Monday, February 14, 2005

"Applying" the law

A judge may not in any circumstances direct a jury to find an accused person guilty: R v Wang [2005] UKHL 9 (10 February 2005).

This is so even where the defence had the burden of raising a defence and had failed to discharge that burden, and also where the facts are agreed at trial and there is nothing calling for adjudication and there is no basis upon which the accused can properly avoid conviction on the uncontested facts. The Crown’s argument that in these circumstances a directed guilty verdict would be acceptable (para 2) was rejected in the considered opinion of the Appellate Committee in Wang.

This does not affect certain recognised areas: the power of a judge to direct an acquittal; the power of a judge to withdraw a defence from the jury’s consideration if there is no evidence whatever to support it; and the absence of any requirement for the judge to direct the jury on issues not raised by the defence. See Wang, para 3.

At root is the fundamental distinction between the functions of the judge and the jury. In particular, it is the jury that applies the law to the facts. The judge does not apply the law to the facts. This process of "applying" is critical. It amounts to a constitutional check on the powers of the executive. The Committee cited remarks by (the then) Sir Patrick Devlin, writing in 1956, who said (Hamlyn Lectures, "Trial by Jury", pp 160, 162), that the leaving of the last word to the jury was

"an insurance that the criminal law will conform to the ordinary man's idea of what is fair and just. If it does not, the jury will not be a party to its enforcement …. The executive knows that in dealing with the liberty of the subject it must not do anything which would seriously disturb the conscience of the average member of Parliament or of the average juryman.
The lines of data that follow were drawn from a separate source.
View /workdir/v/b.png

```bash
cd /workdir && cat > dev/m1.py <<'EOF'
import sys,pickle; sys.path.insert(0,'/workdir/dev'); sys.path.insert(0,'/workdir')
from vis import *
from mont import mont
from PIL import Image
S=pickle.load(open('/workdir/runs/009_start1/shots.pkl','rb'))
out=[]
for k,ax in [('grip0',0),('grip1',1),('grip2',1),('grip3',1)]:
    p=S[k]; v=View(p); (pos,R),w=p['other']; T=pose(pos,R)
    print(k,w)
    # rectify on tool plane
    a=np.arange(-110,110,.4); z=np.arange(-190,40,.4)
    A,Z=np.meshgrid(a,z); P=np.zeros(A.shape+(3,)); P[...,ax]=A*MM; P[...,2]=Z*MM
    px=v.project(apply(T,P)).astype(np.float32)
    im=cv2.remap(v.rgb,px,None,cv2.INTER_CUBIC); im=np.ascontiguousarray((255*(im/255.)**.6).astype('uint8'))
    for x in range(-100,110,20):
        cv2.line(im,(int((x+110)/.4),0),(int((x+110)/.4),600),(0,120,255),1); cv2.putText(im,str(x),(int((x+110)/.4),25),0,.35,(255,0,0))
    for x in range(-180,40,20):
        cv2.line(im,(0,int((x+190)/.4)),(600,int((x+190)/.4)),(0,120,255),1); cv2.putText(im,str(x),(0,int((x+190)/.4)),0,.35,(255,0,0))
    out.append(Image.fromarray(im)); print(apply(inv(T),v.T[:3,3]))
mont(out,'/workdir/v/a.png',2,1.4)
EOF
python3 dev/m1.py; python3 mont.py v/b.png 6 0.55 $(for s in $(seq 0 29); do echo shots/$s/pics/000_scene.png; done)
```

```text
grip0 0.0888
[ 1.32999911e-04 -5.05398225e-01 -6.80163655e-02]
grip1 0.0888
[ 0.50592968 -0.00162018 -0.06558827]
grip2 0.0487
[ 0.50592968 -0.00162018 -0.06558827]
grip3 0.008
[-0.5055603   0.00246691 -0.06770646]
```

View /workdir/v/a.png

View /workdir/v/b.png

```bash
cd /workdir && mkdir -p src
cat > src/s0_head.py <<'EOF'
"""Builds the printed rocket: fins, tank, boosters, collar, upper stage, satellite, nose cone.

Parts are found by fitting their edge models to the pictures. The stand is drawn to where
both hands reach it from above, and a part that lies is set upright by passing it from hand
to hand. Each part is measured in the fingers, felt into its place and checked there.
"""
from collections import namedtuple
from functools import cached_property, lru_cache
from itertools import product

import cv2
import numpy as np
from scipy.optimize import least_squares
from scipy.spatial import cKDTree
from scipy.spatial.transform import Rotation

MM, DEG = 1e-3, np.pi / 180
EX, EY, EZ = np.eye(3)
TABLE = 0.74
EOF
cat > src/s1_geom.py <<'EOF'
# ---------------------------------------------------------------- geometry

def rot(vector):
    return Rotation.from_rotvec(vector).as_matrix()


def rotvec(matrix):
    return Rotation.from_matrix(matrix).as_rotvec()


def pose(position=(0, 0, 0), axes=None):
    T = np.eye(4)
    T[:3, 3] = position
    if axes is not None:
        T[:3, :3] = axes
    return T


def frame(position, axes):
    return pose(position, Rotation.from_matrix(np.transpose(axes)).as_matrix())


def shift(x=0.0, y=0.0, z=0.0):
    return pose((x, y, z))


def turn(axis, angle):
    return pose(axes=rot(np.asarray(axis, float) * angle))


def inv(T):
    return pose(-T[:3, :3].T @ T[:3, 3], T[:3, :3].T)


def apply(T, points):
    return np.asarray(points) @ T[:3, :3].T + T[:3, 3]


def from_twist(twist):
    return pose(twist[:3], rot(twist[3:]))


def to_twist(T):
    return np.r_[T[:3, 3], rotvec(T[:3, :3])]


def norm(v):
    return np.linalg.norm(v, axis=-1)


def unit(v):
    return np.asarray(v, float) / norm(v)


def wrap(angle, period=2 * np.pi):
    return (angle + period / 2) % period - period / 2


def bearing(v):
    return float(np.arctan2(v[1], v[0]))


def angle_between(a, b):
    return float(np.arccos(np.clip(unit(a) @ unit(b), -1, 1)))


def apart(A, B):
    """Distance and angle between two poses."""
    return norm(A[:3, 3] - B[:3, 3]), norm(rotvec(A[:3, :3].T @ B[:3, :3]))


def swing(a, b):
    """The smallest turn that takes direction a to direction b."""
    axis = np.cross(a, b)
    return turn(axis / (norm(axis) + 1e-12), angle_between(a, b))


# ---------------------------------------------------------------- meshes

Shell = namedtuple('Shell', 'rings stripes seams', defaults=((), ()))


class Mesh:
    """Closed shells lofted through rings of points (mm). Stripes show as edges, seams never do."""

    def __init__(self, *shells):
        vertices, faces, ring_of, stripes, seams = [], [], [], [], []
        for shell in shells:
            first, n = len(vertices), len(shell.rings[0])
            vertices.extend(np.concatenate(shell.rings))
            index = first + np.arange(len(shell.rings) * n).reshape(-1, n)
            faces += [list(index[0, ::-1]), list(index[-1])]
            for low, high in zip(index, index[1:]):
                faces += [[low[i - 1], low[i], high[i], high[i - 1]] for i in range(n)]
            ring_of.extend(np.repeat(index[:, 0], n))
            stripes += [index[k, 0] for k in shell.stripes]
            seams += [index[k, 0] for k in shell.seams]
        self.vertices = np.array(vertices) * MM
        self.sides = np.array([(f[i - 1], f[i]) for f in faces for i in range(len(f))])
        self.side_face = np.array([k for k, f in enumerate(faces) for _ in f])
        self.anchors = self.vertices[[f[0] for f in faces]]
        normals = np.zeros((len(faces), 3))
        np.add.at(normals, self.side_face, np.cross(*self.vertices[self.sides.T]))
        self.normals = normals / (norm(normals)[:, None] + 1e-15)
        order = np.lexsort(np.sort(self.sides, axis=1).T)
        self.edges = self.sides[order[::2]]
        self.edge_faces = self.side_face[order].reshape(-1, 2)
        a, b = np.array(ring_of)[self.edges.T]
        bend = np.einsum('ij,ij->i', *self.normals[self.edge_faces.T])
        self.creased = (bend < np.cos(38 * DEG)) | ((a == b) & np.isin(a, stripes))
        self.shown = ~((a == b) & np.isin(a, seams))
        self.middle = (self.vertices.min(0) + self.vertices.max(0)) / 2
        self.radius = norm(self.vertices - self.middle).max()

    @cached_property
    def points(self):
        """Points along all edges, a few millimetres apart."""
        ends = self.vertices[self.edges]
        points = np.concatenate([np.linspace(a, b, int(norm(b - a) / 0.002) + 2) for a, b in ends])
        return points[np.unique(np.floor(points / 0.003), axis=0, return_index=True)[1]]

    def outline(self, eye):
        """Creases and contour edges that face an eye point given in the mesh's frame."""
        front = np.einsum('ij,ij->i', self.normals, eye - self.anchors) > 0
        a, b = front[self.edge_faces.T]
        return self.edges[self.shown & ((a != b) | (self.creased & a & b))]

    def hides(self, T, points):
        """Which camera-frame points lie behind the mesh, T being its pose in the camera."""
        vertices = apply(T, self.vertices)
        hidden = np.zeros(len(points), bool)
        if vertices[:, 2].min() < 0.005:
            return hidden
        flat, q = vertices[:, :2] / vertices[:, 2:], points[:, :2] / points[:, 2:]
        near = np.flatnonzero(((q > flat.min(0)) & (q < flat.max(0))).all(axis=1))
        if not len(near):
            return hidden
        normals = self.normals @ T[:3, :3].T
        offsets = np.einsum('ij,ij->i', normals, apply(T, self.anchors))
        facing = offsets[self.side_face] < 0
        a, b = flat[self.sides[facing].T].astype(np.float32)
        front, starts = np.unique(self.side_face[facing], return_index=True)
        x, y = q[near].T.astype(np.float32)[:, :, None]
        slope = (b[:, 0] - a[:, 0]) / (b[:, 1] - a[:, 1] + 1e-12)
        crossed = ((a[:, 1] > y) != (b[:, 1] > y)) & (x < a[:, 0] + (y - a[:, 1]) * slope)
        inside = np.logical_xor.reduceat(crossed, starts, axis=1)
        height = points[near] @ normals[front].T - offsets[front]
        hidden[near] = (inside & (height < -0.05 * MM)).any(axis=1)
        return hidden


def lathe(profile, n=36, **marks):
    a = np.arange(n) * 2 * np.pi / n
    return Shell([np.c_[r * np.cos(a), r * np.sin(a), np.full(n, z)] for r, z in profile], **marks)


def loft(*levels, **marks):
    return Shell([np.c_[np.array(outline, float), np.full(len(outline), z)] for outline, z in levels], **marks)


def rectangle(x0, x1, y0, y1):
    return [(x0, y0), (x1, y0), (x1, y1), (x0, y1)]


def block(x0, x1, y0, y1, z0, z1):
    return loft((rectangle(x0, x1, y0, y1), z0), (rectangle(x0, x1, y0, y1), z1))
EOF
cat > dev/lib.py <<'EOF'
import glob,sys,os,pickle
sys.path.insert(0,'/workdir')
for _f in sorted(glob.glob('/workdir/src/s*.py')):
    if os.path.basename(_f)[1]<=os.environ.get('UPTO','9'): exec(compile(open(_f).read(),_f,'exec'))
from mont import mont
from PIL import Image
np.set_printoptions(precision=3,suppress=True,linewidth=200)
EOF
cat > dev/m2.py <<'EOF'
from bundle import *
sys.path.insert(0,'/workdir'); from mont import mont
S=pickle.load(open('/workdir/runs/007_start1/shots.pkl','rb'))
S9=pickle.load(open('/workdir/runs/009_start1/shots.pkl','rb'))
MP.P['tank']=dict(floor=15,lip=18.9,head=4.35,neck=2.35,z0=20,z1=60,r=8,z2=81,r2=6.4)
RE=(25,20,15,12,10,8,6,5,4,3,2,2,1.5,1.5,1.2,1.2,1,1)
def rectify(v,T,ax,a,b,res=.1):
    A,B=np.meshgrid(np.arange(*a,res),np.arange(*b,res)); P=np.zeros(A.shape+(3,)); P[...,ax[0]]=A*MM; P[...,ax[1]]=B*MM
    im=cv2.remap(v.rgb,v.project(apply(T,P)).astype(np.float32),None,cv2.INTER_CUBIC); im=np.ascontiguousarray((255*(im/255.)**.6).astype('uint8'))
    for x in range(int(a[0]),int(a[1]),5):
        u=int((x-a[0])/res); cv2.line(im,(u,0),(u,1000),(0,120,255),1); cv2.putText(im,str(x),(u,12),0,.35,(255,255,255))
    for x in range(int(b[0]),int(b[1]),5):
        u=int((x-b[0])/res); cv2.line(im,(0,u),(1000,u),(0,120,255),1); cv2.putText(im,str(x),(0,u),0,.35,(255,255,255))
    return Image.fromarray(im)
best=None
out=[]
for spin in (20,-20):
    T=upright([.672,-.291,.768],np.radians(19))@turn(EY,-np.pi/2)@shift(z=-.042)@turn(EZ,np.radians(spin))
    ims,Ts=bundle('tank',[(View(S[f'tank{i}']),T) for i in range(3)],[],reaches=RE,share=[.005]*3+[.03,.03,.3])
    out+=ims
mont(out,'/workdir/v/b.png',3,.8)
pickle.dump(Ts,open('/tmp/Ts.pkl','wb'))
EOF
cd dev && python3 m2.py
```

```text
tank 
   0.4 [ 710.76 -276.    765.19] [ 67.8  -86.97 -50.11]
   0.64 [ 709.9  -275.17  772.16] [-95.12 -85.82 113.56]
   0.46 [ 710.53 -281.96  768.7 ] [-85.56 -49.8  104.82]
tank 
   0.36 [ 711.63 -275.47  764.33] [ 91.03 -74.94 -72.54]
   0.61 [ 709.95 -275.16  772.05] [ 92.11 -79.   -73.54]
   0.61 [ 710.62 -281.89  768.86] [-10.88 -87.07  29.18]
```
I know of no other real checks that exist today upon the power of the executive."

Acknowledgement of this fundamental principle will require some revision of the standard way of directing juries. The judge usually tells the jury that if they find certain facts proved beyond reasonable doubt, then their verdict must be guilty. That is contrary to Wang. What the jury have to be told is that their task is to apply the law, the ingredients of the offence as set out by the judge, to the facts that they find proved beyond reasonable doubt in deciding whether they find the accused guilty. Further elaboration is not necessary, and in particular it would be wrong to tell the jury that they are free to find the accused not guilty even if they are sure the prosecution has proved its case.

Even where the result of applying the law to the facts would appear to be a foregone conclusion, there may nevertheless be "nuances (to adopt the language of Lord Keith in DPP v Stonehouse [1978] AC 55) not recognised by the judicial mind." (Wang, para 17.)

This calls to mind the problem of when an appellate court may properly hold that, notwithstanding some error of law at trial, there was no miscarriage of justice because the accused was not deprived of a real chance of acquittal. A particularly intriguing example is R v Howse [2003] 3 NZLR 767 (CA). Another is R v Bain [2004] 1 NZLR 638 (CA). Both these cases are subject to Privy Council consideration.